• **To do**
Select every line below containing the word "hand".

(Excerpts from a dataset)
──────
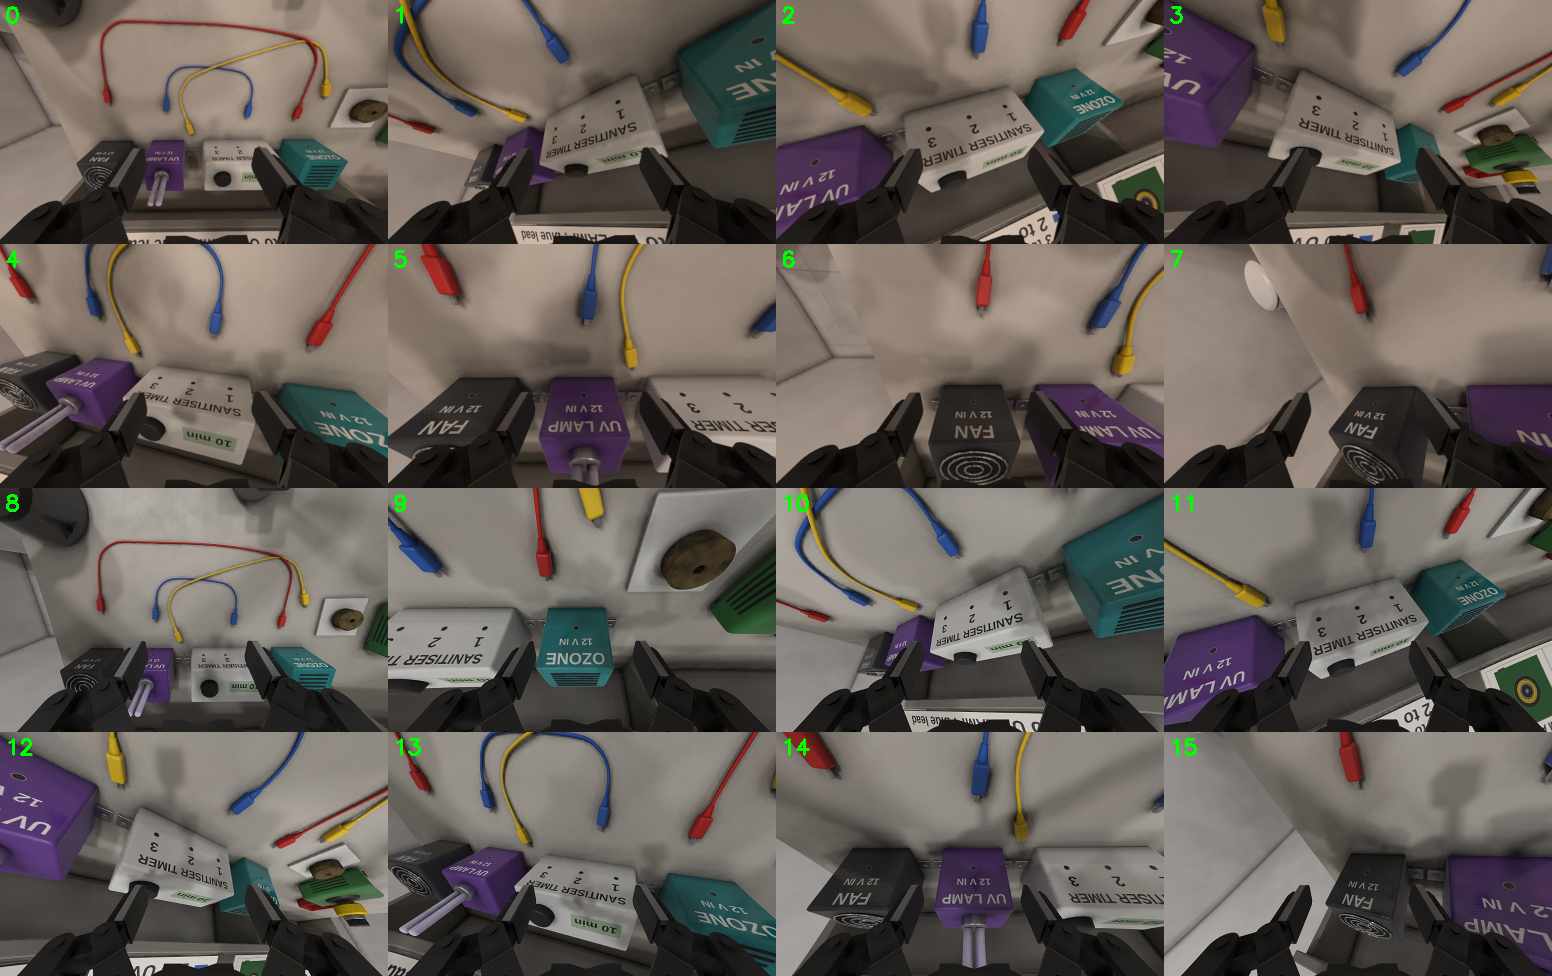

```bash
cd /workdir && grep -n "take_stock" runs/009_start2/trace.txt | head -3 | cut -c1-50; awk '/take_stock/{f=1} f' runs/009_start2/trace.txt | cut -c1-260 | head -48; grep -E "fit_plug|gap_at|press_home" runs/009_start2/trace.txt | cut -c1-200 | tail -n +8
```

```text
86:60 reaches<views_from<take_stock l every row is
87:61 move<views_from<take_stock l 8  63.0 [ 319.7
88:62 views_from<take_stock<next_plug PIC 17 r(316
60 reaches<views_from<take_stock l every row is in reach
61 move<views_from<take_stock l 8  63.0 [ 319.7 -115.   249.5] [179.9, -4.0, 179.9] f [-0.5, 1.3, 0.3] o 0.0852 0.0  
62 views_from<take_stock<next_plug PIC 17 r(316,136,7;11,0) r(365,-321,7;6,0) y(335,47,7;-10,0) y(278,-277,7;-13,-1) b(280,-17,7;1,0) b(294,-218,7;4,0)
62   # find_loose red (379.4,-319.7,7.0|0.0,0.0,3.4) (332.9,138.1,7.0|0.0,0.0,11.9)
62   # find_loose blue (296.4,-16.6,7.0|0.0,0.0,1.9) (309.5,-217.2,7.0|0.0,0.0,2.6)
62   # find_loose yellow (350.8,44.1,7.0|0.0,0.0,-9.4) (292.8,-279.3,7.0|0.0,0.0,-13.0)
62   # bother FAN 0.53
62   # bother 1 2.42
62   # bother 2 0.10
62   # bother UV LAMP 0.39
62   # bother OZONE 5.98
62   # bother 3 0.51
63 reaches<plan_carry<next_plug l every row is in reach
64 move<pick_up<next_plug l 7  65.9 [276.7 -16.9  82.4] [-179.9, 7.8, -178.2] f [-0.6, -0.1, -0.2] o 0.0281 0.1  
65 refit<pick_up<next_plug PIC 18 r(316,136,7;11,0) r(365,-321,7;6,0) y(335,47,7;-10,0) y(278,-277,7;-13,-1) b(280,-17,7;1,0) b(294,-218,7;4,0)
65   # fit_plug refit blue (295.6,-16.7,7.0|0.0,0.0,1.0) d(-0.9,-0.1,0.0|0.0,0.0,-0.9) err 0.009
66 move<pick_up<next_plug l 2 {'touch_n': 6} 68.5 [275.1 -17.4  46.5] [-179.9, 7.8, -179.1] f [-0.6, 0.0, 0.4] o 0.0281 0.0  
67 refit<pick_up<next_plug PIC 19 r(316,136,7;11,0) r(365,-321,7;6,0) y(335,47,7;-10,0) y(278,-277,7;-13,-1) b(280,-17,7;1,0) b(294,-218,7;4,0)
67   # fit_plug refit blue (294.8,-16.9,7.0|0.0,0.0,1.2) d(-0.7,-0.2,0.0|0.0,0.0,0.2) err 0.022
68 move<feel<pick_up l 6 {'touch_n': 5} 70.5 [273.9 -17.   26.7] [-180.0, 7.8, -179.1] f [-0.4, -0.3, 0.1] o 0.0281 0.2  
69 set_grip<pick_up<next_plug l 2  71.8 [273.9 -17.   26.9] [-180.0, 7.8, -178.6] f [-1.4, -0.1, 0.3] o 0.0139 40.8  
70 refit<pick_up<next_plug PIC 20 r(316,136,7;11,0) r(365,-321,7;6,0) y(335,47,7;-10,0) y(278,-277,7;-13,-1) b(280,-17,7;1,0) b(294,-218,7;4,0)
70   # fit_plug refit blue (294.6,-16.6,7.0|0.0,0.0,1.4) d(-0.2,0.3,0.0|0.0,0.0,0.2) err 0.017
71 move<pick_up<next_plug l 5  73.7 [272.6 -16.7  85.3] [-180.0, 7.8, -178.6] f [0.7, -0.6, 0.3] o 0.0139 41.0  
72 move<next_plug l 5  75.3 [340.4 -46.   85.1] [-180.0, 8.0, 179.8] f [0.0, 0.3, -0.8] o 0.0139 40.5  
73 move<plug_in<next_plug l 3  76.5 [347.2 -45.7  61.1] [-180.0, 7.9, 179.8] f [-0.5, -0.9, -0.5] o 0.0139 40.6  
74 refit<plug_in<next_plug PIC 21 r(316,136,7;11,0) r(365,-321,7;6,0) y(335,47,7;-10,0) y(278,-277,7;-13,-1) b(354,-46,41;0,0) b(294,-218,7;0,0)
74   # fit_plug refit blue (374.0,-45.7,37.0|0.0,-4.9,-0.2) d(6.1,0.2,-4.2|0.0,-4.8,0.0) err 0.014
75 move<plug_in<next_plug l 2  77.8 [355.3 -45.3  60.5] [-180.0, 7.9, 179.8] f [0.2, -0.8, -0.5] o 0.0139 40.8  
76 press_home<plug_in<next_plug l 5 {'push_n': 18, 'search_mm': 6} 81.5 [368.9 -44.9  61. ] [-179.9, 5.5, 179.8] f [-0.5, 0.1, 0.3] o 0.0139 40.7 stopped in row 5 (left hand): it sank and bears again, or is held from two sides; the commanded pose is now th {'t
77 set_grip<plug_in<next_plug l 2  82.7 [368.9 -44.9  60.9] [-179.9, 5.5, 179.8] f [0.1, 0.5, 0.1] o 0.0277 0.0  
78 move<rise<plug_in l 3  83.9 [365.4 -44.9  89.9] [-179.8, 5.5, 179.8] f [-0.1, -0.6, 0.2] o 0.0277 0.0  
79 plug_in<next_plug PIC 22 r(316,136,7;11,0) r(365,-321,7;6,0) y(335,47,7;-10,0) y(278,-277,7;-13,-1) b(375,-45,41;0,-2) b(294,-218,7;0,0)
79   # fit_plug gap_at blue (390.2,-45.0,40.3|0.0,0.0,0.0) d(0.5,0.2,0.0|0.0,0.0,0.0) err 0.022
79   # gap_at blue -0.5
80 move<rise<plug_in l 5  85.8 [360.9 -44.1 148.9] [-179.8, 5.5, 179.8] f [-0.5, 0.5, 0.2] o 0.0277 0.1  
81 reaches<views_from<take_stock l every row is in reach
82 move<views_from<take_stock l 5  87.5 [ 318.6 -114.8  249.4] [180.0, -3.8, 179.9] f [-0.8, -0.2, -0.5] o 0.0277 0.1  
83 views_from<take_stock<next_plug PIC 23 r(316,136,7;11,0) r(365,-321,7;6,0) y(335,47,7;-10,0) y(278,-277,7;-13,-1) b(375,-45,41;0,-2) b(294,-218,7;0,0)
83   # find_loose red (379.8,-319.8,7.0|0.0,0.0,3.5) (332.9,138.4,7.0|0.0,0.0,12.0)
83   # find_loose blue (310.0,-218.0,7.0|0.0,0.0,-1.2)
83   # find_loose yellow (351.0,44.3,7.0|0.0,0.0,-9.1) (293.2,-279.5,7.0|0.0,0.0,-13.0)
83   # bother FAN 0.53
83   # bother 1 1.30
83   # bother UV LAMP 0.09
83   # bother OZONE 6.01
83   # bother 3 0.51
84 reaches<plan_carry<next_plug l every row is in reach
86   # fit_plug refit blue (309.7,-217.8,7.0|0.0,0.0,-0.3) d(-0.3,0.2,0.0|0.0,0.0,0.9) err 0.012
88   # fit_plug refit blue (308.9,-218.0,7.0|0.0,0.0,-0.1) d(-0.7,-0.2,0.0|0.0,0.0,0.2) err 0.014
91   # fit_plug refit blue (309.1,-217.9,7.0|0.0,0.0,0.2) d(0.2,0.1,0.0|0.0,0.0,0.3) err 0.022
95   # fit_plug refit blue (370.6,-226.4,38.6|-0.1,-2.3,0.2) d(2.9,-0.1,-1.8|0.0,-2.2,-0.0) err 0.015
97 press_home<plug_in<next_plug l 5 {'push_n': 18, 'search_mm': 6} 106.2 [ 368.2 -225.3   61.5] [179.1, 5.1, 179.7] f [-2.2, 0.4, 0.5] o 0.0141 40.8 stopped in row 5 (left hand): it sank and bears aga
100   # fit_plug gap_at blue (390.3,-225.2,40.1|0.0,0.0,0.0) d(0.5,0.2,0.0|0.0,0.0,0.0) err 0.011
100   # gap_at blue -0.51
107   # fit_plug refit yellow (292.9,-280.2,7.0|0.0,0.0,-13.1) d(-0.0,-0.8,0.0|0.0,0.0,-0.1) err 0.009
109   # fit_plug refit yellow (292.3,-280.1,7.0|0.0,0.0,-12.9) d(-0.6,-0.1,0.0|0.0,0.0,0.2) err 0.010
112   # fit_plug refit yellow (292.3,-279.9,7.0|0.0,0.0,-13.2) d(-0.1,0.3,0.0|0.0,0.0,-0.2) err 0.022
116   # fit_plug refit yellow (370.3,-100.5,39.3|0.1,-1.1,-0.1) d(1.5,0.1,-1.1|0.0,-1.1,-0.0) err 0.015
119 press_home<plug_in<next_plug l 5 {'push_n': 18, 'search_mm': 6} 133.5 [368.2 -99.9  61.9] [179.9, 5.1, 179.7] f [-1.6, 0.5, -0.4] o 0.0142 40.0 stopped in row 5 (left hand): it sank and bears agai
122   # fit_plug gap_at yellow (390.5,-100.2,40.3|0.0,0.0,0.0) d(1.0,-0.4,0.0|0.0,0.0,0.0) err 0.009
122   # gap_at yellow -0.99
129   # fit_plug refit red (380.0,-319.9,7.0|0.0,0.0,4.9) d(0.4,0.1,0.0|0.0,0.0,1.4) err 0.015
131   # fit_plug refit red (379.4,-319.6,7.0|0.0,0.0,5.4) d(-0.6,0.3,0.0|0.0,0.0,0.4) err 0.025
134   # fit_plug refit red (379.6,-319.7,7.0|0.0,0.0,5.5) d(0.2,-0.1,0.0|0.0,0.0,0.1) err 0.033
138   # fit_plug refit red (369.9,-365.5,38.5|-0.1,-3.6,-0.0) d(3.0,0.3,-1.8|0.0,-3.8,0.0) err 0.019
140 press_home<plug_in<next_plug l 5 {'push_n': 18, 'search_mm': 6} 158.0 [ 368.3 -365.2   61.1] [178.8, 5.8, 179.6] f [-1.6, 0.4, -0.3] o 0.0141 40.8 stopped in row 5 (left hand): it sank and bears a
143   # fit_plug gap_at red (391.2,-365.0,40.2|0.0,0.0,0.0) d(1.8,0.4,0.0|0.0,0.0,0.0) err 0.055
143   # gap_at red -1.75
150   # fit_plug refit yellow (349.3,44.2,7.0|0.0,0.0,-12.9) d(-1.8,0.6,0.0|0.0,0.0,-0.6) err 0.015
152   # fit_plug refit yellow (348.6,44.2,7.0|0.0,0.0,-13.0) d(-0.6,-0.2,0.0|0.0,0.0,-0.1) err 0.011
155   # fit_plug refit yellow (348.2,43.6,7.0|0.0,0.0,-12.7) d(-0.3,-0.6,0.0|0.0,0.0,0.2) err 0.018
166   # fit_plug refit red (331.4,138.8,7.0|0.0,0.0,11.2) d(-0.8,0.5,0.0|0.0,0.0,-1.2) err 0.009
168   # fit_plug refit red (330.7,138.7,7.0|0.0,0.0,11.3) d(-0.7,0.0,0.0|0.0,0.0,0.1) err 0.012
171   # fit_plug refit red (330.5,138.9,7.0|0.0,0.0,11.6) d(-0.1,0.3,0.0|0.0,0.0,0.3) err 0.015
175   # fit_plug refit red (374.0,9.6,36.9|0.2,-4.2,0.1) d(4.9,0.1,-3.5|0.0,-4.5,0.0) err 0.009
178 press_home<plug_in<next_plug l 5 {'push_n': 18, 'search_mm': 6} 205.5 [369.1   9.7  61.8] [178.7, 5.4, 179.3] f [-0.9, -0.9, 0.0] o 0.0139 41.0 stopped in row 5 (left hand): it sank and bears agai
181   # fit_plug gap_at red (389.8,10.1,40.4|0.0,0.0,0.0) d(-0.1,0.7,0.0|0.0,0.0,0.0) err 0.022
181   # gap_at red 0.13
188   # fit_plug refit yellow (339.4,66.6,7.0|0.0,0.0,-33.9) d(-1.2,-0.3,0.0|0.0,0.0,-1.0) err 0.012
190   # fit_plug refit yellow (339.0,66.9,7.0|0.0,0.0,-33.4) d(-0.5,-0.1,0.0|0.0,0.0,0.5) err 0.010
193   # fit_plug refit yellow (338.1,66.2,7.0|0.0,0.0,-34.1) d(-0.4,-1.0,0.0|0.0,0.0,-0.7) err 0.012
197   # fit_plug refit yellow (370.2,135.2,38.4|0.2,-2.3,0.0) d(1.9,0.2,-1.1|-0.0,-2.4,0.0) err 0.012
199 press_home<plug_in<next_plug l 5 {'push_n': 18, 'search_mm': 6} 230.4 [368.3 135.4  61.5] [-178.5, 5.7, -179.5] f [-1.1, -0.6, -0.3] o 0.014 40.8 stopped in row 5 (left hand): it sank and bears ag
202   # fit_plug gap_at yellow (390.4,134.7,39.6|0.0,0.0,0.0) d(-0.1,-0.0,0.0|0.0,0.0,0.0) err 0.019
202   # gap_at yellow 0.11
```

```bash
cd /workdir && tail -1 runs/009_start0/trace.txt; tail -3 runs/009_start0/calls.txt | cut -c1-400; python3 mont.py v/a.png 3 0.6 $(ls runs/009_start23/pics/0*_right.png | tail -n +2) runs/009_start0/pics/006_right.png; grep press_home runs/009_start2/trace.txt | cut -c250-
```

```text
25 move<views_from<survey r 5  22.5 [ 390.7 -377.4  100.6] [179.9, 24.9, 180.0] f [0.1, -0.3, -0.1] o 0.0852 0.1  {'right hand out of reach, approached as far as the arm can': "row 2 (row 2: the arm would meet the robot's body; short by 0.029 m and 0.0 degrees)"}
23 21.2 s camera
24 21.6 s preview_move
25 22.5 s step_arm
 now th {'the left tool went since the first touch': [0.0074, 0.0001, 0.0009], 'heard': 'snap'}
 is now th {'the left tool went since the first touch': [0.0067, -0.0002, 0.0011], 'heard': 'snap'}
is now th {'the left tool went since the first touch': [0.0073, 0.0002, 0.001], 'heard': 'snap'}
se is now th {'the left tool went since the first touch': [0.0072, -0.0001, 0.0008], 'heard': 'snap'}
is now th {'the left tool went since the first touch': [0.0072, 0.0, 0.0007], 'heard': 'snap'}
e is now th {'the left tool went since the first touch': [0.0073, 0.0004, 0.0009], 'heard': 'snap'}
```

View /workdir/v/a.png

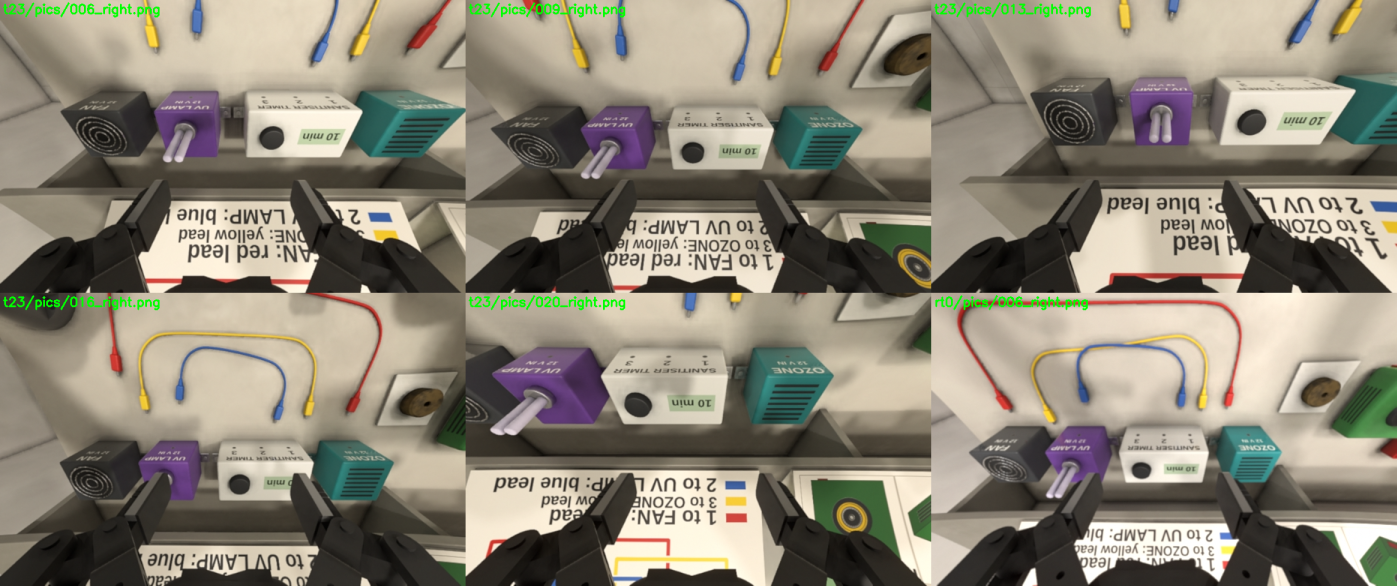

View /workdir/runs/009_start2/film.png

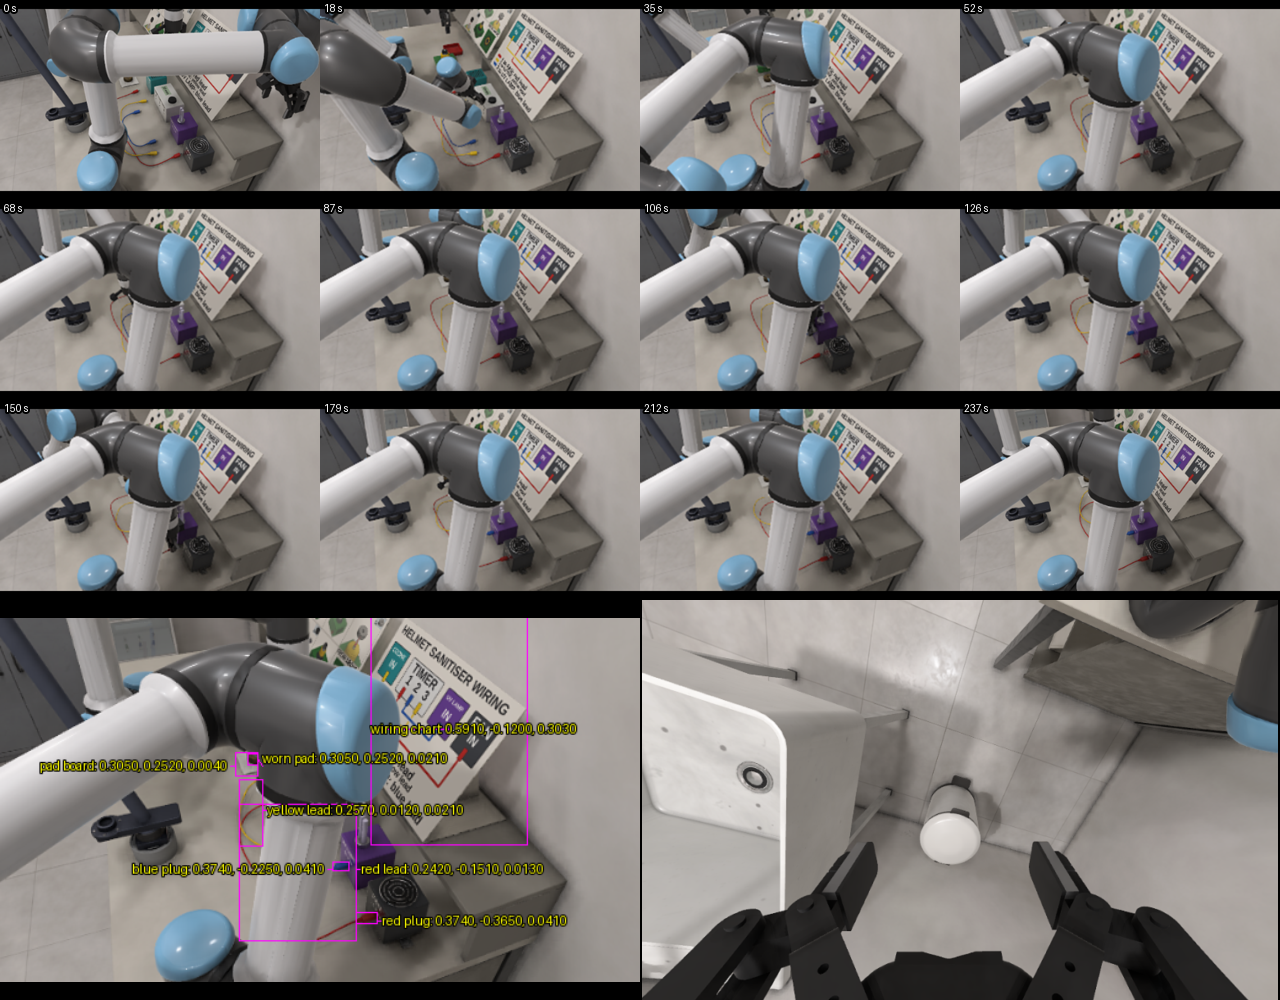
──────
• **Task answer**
76 press_home<plug_in<next_plug l 5 {'push_n': 18, 'search_mm': 6} 81.5 [368.9 -44.9  61. ] [-179.9, 5.5, 179.8] f [-0.5, 0.1, 0.3] o 0.0139 40.7 stopped in row 5 (left hand): it sank and bears again, or is held from two sides; the commanded pose is now th {'t
97 press_home<plug_in<next_plug l 5 {'push_n': 18, 'search_mm': 6} 106.2 [ 368.2 -225.3   61.5] [179.1, 5.1, 179.7] f [-2.2, 0.4, 0.5] o 0.0141 40.8 stopped in row 5 (left hand): it sank and bears aga
119 press_home<plug_in<next_plug l 5 {'push_n': 18, 'search_mm': 6} 133.5 [368.2 -99.9  61.9] [179.9, 5.1, 179.7] f [-1.6, 0.5, -0.4] o 0.0142 40.0 stopped in row 5 (left hand): it sank and bears agai
140 press_home<plug_in<next_plug l 5 {'push_n': 18, 'search_mm': 6} 158.0 [ 368.3 -365.2   61.1] [178.8, 5.8, 179.6] f [-1.6, 0.4, -0.3] o 0.0141 40.8 stopped in row 5 (left hand): it sank and bears a
178 press_home<plug_in<next_plug l 5 {'push_n': 18, 'search_mm': 6} 205.5 [369.1   9.7  61.8] [178.7, 5.4, 179.3] f [-0.9, -0.9, 0.0] o 0.0139 41.0 stopped in row 5 (left hand): it sank and bears agai
199 press_home<plug_in<next_plug l 5 {'push_n': 18, 'search_mm': 6} 230.4 [368.3 135.4  61.5] [-178.5, 5.7, -179.5] f [-1.1, -0.6, -0.3] o 0.014 40.8 stopped in row 5 (left hand): it sank and bears ag
25 move<views_from<survey r 5  22.5 [ 390.7 -377.4  100.6] [179.9, 24.9, 180.0] f [0.1, -0.3, -0.1] o 0.0852 0.1  {'right hand out of reach, approached as far as the arm can': "row 2 (row 2: the arm would meet the robot's body; short by 0.029 m and 0.0 degrees)"}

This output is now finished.